Citation and File Number
Licence Appeal Tribunal File Number: 22-008052/AABS
In the matter of an application pursuant to subsection 280(2) of the Insurance Act, RSO 1990, c I.8, in relation to statutory accident benefits.
Parties
Between:
Aaron John Pereira Applicant
and
Aviva General Insurance Respondent
Decision
VICE-CHAIR: Geneviève Painchaud
APPEARANCES:
For the Applicant: Maria Papadopoulos, Paralegal
For the Respondent: Kathleen Mertes, Counsel
HEARD: By way of written submissions
OVERVIEW
1Aaron John Pereira, the applicant, was involved in an automobile accident on May 12, 2021, and sought benefits pursuant to the Statutory Accident Benefits Schedule - Effective September 1, 2010 (including amendments effective June 1, 2016) (the “Schedule”). The applicant was denied benefits by the respondent, Aviva General Insurance, and applied to the Licence Appeal Tribunal - Automobile Accident Benefits Service (the “Tribunal”) for resolution of the dispute.
ISSUES
2The issues in dispute are:
i. Is the applicant entitled to chiropractic services proposed by Alma Rehab as follows: (i) $2,493.35 in an OCF-18/treatment plan (“plan”) submitted on February 23, 2022? (ii) $2,166.33 in a plan submitted on March 24, 2022? (iii) $2,912.56 in a plan submitted on April 29, 2022?

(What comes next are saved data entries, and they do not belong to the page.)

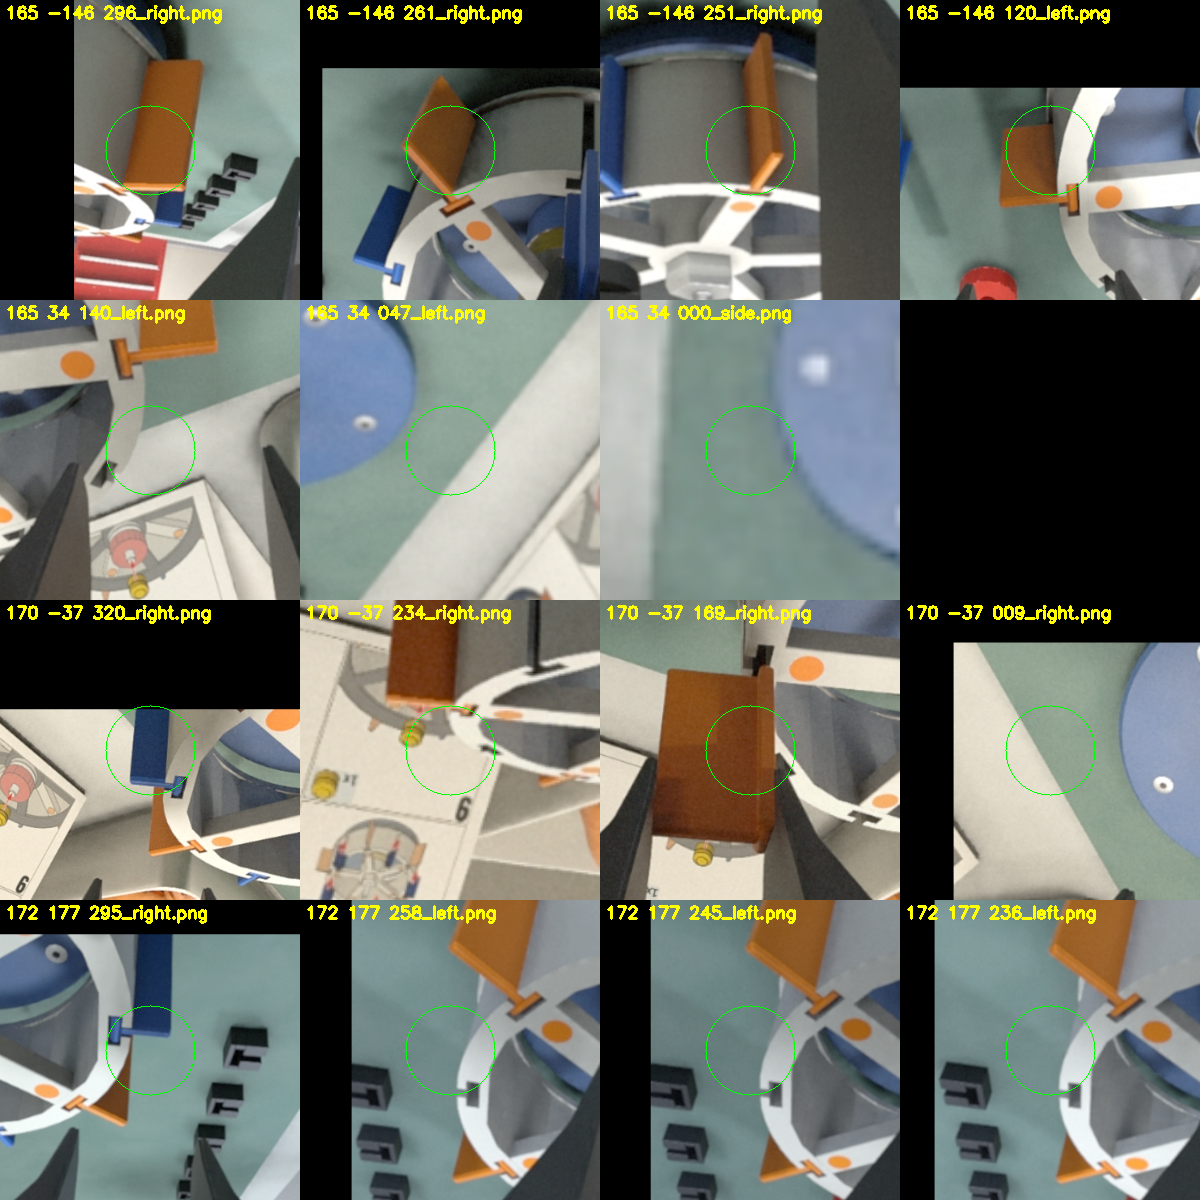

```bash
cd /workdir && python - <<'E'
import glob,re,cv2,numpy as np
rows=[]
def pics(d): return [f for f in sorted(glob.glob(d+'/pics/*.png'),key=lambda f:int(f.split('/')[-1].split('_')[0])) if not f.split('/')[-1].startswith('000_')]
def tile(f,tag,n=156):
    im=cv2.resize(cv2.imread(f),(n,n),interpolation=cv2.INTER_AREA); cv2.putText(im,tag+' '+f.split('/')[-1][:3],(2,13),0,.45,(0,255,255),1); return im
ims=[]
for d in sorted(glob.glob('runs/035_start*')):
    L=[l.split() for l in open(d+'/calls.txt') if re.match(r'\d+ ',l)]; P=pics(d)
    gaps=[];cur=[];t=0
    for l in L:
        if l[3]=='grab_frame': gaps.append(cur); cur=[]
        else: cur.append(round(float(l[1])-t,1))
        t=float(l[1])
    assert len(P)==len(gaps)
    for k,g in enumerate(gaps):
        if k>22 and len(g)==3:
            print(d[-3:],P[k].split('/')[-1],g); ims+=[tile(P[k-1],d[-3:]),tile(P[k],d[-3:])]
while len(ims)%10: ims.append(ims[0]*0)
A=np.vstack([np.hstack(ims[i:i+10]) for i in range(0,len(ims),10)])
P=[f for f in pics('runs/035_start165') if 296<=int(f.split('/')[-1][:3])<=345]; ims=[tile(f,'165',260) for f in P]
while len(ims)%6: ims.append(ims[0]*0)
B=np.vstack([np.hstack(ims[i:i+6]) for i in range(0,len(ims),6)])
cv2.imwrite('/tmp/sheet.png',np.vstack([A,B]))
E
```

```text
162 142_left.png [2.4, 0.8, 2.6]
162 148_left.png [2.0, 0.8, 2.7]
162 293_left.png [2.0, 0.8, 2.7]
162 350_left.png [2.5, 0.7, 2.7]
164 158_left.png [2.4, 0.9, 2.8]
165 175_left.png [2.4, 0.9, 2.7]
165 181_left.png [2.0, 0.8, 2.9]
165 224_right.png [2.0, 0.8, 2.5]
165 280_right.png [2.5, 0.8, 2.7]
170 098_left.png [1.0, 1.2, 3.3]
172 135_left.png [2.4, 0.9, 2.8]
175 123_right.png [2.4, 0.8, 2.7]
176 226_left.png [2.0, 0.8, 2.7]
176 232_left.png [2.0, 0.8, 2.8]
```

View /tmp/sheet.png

ii. Is the applicant entitled to interest on any overdue payment of benefits?
RESULT
3Based on the totality of the evidence before me, and for the reasons that follow, I find that:
i. The applicant is not entitled to the disputed treatment plans. ii. The applicant is not entitled to interest.
PROCEDURAL ISSUE
4The respondent requests that two MRI reports provided by the applicant after the deadline for productions be struck from the evidentiary record, or in the alternative, that the Tribunal attributes no weight to them.
[5]
6The timeline of events is as follows:
i. July 21, 2022 Application is filed
ii. April 17, 2023 Case conference order (the “Order”) establishes the timetable for the exchange of documents
iii. May 11, 2023 Notice of written hearing for January 26, 2024
iv. June 20, 2023 Applicant’s MRIs are performed and reports drafted
v. July 17, 2023 Production deadline for the exchange of documents agreed upon
vi. July 26, 2023 Production deadline for other documents intended to be relied upon at the hearing
vii. August 15, 2023 Final production deadline, for anything responsive to what has been submitted
viii. August 21, 2023 MRI reports produced to the respondent
ix. January 2024 Submissions and written hearing
7The filing of the MRI reports did not comply with the Tribunal Order. As per the Common Rules, if a party fails to comply with an order with respect to disclosure or inspection of documents, that party may not rely on the document as evidence, without the consent of the Tribunal.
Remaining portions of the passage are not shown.